Wednesday, October 22, 2014

MANAGEMENT SPECIAL ............................The power of enduring companies (1).....SEB (Skandinaviska Enskilda Banken).

The power of enduring companies (1)

We should not underestimate the significance of large, enduring firms”

Joseph Schumpeter focused his attention largely on new businesses and their role in eating the breakfast of established companies. But in my view, “intrapreneurs”—risk takers on the inside—are just as important as entrepreneurs in promoting new ideas and new technology.

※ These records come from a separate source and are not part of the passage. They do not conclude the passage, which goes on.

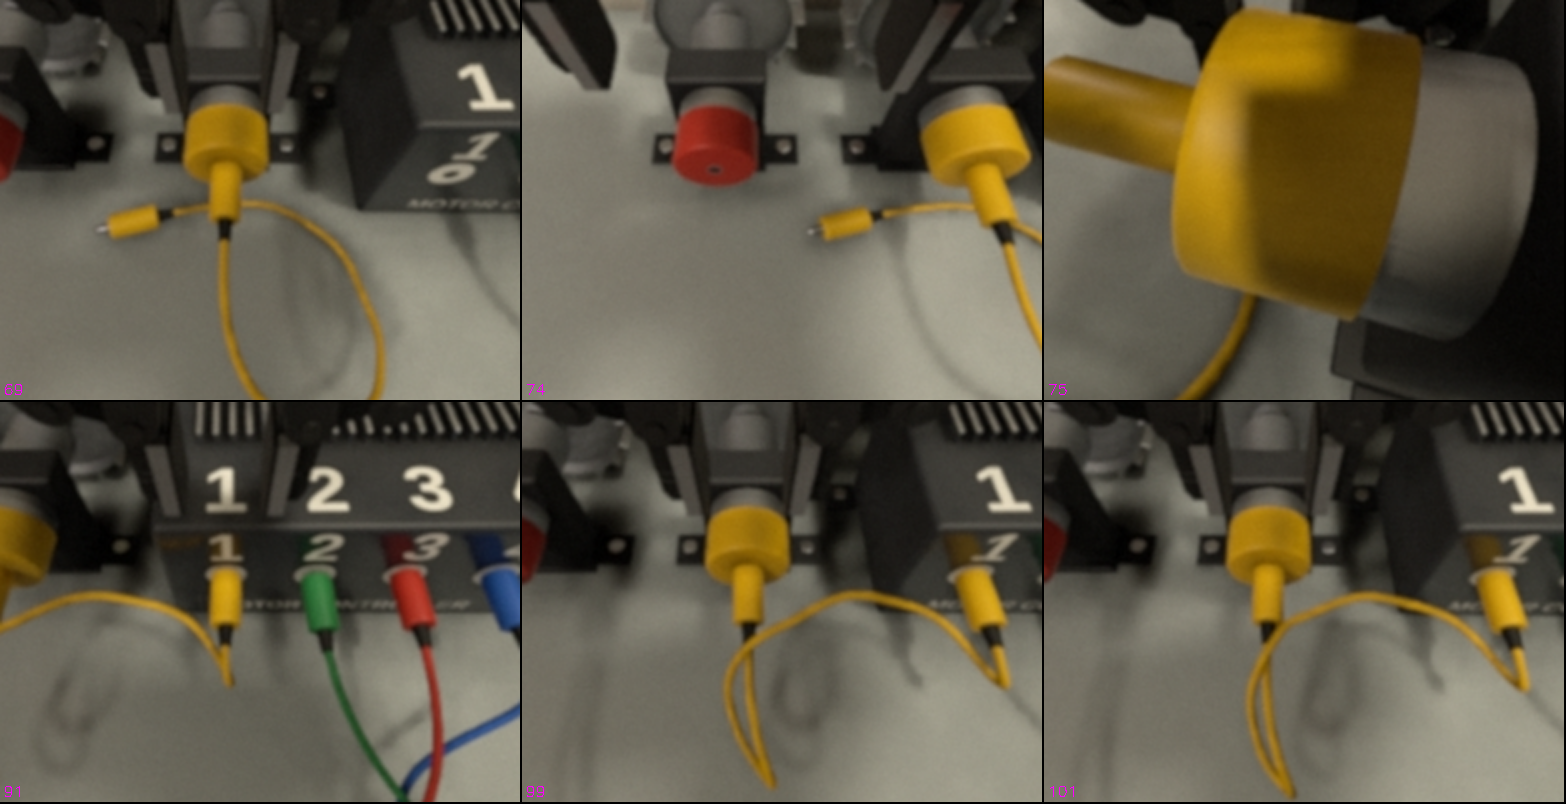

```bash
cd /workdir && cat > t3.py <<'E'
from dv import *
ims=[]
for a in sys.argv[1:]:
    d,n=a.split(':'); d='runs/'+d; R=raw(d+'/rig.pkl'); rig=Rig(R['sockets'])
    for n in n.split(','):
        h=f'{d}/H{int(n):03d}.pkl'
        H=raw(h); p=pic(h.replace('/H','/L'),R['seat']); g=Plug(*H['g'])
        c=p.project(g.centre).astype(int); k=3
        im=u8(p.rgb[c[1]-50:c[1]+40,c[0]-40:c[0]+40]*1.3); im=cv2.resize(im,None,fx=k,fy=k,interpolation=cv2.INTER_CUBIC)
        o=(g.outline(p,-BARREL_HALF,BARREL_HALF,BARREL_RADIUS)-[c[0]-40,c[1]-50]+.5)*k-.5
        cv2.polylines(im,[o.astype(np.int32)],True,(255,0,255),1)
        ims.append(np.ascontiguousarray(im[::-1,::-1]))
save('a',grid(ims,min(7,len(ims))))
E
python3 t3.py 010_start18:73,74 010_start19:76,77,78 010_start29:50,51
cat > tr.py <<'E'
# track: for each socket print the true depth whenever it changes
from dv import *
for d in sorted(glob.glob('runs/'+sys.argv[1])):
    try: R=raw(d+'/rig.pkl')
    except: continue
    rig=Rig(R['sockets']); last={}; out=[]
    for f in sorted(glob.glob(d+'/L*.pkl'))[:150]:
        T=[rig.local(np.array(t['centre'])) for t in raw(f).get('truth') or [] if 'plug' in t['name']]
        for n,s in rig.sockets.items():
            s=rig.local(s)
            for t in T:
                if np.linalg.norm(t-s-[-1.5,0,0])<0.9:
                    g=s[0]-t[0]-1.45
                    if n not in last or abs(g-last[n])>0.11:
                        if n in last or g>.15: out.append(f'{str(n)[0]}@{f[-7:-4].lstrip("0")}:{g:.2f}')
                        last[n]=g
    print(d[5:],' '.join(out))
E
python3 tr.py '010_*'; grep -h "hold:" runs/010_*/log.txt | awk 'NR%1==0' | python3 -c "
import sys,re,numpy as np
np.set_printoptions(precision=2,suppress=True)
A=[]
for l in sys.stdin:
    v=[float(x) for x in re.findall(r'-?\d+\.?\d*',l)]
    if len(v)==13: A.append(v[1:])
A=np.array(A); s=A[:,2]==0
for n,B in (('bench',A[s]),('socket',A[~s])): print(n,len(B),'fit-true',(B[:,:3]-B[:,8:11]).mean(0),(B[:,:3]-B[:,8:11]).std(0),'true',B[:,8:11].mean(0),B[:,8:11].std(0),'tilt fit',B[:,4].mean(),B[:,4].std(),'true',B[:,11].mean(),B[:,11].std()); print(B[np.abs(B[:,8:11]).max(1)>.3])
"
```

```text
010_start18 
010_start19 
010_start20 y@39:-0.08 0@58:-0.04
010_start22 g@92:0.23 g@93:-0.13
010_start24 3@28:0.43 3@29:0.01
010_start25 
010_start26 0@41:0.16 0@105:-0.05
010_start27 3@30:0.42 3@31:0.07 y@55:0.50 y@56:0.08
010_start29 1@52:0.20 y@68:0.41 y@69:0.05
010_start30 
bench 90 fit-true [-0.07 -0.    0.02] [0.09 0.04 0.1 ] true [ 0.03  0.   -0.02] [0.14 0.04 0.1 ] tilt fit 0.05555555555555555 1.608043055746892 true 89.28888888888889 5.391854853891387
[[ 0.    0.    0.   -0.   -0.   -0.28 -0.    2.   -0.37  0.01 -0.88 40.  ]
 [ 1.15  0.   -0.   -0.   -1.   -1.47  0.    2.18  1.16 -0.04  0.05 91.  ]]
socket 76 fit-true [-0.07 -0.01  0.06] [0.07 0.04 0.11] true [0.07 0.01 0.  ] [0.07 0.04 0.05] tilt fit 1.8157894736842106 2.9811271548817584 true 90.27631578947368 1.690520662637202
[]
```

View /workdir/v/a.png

One Swedish company that supports this point is Atlas Copco, an engineering business that has been in our family’s portfolio since 1873 and is still one of the leading global players in pneumatic machinery and mining equipment. I remember my grandfather, when he was chairman, citing it as an example of a business that had been able to reinvent itself over and over again. In the early days, for example, Atlas sold materials for railroad construction, but that activity was hit hard by the recession of the 1870s. Fortunately, other innovations came through, notably in pneumatics, while the company later was nimble enough to acquire patents from Rudolf Diesel to make diesel engines.
Much depends on the attitude of the owners, board, and top management. In my opinion, it’s their strong duty to foster a culture of constant innovation that drives its own creative destruction on the inside. A related issue is a willingness, when things look bad, to find ways of breathing new life into and rebuilding even very old companies. It’s not easy, but in my experience it’s possible, with the right determination, to take the long view, persevere, and succeed in what seems to others a hopeless situation. It’s not always necessary to break up companies or introduce innovations from the outside to stay ahead of the game. Established firms have a huge natural advantage in the marketplace because of their strong customer and supplier bases, their long-term shareholder structure, and their deep reservoir of capable people.
We have stuck with many businesses where we were confident that doing so would create value in the long run. The capital markets need investors who recognize that the innovation cycle is often measured in years and that you can’t create successful product portfolios with a short-term view. In our part of the world, the presence of dominant long-term owners on the share registers—investors who feel a responsibility toward companies in difficulty—is an advantage. When those shareholders take the lead in a restructuring, other institutions tend to follow.
Owners and boards who are in it for the long term must choose their leaders according to the challenge at hand; there are appropriate skills for a restructuring, but different ones will be needed when expansion is called for. It’s vital for a chairman to be closely in touch with the CEO—on boards where I am chairman, I speak to the CEO a couple of times a week. I also think boards ought to stay informed on operations, immersing themselves in specific investment decisions rather than just talking about long-term strategy. Nordic boards have been quite successful in doing that.
All in all, we should not underestimate the significance of large, enduring firms. From society’s perspective, think of what I call “the rings of the water”: the indirect business generated by a large corporation like Ericsson through small suppliers, service contracts, technology spin-offs, and the like. Sometimes we are too philosophical about losing large businesses and forget the economic impact on these networks.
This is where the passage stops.